Can I use the Teams Shared Devices plan for a phone that only needs internal calls?

Yes. The Teams Shared Devices plan without a Teams Phone add-on provides Teams-to-Teams calling within your organisation and the ability to join scheduled Teams meetings. If the device only needs internal calls — for example, a break room phone used to contact reception or facilities — no Teams Phone add-on is required. The Teams Phone Standard add-on is only needed when the device must make or receive calls to external PSTN numbers.

Does the Teams Shared Devices plan include Intune for device management?

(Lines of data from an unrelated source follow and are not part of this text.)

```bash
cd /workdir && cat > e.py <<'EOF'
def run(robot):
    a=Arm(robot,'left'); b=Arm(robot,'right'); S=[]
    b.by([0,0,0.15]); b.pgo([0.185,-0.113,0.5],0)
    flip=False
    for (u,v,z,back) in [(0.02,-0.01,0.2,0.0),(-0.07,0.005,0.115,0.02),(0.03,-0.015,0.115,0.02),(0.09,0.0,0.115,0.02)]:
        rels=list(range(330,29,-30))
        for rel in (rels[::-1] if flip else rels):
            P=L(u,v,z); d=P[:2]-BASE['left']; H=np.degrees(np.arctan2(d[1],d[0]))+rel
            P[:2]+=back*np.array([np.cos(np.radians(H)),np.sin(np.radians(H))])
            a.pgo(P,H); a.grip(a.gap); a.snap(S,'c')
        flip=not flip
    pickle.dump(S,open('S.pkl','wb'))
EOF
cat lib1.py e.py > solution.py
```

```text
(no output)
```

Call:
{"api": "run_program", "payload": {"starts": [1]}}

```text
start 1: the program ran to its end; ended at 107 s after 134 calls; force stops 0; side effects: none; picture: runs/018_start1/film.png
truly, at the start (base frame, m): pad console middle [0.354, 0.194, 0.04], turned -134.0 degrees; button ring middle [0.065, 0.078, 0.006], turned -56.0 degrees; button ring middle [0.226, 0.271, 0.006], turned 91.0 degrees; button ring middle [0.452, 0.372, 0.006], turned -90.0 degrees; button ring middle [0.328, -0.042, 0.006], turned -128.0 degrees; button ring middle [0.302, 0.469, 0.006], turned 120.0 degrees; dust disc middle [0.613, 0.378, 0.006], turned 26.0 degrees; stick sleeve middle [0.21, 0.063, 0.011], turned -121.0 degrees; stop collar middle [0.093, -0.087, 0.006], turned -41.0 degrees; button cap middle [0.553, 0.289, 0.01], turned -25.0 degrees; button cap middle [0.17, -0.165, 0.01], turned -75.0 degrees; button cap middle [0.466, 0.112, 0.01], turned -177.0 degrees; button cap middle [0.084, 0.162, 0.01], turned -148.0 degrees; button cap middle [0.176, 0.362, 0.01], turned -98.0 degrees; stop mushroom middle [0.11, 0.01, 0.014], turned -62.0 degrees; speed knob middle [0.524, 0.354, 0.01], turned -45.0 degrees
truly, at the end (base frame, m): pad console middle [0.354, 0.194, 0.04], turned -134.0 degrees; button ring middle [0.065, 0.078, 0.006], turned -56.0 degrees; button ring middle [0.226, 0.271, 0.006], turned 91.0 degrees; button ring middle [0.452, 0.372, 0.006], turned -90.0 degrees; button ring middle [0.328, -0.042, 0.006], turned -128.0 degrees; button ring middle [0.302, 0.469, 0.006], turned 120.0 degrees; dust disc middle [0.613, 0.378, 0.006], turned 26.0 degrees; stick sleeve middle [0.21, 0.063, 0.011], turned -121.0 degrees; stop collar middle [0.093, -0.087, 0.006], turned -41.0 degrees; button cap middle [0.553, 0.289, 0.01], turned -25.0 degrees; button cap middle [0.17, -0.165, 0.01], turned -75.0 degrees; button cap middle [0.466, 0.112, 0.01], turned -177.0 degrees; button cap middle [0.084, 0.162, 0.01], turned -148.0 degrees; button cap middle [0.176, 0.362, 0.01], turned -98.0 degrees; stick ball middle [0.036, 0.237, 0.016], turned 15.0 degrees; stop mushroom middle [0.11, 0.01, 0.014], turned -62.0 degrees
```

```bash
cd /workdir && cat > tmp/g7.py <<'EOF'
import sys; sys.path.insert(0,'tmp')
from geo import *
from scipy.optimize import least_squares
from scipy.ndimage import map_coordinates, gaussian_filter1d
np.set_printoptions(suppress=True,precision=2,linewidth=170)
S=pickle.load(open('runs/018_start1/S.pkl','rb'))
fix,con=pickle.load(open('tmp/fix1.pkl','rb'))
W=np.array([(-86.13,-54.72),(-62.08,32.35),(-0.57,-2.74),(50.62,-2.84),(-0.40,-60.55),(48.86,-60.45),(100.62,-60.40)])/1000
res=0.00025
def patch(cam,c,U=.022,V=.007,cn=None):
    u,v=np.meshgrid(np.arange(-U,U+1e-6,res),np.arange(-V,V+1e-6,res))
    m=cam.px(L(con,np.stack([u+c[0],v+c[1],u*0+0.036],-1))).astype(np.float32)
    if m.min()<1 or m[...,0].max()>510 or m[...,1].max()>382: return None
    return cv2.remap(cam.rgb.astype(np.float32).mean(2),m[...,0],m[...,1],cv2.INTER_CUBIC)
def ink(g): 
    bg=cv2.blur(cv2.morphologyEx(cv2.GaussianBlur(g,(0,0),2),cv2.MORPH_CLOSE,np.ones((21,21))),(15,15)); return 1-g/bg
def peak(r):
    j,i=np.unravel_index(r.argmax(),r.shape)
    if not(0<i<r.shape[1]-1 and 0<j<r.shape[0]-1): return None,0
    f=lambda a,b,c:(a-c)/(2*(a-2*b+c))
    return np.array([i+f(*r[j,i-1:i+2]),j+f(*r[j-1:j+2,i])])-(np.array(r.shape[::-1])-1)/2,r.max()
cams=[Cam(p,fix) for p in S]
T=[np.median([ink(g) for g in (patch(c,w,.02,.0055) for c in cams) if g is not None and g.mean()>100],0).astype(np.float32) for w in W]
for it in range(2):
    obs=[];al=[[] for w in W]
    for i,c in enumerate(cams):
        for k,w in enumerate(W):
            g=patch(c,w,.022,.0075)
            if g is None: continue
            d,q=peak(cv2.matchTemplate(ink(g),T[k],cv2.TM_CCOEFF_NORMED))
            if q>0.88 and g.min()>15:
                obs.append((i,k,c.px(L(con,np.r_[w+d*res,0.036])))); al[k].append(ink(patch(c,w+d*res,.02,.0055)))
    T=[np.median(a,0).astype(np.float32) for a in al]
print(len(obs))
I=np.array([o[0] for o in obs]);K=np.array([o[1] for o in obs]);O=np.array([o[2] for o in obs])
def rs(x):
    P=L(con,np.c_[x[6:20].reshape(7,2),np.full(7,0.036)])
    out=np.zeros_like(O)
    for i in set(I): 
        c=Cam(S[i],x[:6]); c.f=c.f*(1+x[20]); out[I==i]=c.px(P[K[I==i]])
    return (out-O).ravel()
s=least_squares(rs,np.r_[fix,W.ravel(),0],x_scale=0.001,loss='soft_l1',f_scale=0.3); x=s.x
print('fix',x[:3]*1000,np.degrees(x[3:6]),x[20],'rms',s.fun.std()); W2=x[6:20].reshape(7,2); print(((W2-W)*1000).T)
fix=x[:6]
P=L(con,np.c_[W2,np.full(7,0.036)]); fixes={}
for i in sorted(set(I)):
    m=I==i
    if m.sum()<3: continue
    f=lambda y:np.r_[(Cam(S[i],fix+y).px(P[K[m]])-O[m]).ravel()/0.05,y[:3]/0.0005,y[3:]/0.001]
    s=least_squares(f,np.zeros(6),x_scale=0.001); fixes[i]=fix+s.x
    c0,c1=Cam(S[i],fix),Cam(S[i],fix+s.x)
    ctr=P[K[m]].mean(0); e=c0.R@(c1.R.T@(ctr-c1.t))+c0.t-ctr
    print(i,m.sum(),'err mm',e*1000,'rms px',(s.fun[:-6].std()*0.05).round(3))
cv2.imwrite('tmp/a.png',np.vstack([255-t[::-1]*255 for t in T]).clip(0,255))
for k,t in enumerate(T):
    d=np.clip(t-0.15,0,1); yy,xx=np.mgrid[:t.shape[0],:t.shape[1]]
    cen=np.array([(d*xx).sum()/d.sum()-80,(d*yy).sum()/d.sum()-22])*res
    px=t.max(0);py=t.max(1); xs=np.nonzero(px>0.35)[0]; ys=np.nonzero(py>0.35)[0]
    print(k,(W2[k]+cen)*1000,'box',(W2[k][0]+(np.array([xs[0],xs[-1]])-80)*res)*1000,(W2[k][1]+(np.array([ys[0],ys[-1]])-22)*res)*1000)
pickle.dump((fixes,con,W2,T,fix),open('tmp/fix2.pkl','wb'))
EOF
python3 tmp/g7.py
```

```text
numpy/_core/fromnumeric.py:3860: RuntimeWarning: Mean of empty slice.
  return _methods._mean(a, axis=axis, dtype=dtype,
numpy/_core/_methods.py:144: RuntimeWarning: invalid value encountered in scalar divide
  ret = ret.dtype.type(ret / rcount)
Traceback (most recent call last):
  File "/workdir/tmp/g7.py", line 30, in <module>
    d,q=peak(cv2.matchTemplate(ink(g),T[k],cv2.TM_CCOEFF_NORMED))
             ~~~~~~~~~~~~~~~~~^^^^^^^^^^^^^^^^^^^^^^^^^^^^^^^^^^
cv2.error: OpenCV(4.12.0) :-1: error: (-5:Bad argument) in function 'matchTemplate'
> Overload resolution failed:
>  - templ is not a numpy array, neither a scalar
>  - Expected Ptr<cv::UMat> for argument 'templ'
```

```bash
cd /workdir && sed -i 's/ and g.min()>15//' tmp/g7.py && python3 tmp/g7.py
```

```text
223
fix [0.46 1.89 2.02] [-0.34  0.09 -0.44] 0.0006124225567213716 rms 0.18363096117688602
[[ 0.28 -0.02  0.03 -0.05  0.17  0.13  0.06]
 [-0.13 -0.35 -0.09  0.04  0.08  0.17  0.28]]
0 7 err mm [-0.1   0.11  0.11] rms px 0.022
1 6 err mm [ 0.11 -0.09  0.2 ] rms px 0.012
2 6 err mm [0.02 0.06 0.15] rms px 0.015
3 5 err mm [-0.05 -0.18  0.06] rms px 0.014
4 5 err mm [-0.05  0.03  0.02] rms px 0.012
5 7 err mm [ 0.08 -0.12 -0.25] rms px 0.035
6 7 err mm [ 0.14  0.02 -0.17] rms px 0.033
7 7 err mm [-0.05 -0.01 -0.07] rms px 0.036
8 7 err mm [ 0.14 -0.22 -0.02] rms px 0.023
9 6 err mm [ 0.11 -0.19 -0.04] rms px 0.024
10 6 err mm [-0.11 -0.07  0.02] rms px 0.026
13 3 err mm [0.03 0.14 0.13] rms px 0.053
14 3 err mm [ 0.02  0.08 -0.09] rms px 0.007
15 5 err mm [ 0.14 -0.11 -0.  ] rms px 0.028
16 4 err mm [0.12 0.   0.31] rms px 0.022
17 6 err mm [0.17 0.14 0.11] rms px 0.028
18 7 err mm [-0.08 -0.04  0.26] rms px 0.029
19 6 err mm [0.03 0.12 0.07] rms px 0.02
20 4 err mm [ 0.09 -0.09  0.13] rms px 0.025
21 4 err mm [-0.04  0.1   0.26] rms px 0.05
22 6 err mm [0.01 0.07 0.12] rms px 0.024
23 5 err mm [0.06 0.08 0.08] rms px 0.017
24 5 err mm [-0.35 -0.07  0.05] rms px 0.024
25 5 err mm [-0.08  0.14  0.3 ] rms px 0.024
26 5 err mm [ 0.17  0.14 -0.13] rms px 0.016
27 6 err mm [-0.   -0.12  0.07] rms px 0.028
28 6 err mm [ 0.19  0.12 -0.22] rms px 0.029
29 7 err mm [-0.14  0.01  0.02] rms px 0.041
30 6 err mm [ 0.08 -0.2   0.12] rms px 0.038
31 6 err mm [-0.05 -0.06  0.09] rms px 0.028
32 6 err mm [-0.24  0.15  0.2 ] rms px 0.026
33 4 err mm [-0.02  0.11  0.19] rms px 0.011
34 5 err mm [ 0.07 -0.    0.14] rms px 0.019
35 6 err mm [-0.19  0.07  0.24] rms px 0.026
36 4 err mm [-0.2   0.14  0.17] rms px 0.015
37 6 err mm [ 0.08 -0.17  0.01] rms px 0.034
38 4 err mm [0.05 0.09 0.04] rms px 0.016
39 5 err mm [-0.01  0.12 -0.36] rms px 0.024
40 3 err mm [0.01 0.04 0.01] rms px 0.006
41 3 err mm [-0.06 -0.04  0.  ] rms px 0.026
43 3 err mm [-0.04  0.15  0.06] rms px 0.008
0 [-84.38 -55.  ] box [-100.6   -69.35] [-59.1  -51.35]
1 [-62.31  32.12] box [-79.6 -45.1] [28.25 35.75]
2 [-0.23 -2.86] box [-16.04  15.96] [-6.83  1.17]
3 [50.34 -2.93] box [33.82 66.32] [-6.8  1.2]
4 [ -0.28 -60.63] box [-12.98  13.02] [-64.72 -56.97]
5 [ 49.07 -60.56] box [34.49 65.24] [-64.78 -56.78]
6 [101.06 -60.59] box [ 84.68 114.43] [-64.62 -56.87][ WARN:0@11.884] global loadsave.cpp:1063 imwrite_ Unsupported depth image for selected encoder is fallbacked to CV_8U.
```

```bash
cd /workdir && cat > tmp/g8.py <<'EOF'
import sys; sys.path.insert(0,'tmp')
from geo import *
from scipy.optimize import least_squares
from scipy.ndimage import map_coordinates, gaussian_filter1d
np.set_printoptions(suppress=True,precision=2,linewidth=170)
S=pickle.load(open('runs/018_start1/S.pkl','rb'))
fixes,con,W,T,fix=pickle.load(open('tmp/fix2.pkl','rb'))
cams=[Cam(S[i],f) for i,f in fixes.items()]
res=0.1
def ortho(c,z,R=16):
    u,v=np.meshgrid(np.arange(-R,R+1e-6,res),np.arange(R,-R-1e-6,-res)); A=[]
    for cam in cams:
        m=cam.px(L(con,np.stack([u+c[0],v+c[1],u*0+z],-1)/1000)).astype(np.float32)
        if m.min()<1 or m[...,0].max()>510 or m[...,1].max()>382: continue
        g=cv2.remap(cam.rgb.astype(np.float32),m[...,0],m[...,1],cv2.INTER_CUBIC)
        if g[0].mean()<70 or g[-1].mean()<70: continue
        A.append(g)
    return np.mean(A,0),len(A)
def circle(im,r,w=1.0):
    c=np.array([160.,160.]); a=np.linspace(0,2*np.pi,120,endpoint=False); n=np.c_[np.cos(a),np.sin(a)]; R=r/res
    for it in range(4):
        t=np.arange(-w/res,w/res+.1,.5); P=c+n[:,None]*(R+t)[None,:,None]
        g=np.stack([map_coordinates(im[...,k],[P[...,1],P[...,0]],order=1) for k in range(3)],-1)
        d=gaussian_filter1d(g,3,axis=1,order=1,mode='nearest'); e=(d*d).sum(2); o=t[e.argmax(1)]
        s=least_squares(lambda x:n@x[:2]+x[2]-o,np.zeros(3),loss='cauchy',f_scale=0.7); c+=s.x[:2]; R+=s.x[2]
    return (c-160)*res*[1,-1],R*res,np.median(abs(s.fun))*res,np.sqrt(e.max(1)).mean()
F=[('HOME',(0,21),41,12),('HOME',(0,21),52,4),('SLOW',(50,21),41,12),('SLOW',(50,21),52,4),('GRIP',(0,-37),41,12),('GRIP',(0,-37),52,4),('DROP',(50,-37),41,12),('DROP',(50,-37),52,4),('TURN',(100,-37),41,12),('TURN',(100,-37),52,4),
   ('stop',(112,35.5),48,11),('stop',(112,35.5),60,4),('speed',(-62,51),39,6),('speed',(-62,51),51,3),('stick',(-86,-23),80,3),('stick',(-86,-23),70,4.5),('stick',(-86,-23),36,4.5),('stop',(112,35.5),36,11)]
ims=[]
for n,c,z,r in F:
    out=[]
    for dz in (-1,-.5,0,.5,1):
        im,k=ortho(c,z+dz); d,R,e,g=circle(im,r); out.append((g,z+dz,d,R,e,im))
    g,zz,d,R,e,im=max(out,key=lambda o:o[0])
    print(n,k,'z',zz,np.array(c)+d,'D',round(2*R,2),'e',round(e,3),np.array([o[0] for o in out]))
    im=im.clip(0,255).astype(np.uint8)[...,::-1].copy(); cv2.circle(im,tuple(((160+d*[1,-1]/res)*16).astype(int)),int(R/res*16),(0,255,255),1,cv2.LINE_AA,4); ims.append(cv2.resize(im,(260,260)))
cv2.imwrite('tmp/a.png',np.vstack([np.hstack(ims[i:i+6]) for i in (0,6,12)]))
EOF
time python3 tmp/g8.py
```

Yes — the Teams Shared Devices plan includes Intune Plan 1. This allows the shared device account to be enrolled in Intune for device configuration policy, compliance enforcement, and remote management through the Intune console. This is operationally important for organisations managing large shared device estates — Teams devices enrolled in Intune can receive configuration updates, certificate deployments, and compliance policies from the same management infrastructure as personal user devices. The Intune inclusion eliminates the need to purchase a separate Intune licence for shared device accounts.

What happens at M365 EA renewal if we have shared devices on E3 licences?

The incorrectly licenced devices count toward your E3 commitment volume. If you reduce those devices to the Teams Shared Devices plan at renewal, your E3 count reduces — which may affect your volume discount tier. Model the tier impact before submitting the renewal position: if removing 200 E3 shared device licences drops your total M365 commitment below a tier threshold, the per-unit price on all remaining E3 licences may increase, potentially offsetting some of the direct saving. A full renewal modelling exercise — as described in our EA renewal preparation guide — accounts for this tier interaction.